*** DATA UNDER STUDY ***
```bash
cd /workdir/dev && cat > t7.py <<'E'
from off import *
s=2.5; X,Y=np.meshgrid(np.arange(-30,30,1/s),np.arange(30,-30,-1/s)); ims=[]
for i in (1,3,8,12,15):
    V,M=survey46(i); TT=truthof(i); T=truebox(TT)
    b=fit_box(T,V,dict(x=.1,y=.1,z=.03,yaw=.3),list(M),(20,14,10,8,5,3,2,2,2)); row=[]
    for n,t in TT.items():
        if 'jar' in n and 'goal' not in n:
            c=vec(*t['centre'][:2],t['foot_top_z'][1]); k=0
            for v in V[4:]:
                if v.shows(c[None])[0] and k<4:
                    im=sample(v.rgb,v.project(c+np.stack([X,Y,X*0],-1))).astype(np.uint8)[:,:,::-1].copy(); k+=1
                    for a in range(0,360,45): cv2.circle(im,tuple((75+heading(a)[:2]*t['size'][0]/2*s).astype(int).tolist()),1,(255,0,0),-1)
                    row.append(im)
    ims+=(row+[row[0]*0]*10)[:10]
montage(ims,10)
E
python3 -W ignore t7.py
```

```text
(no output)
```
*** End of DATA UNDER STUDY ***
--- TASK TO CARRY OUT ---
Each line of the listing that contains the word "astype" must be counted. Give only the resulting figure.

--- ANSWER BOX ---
2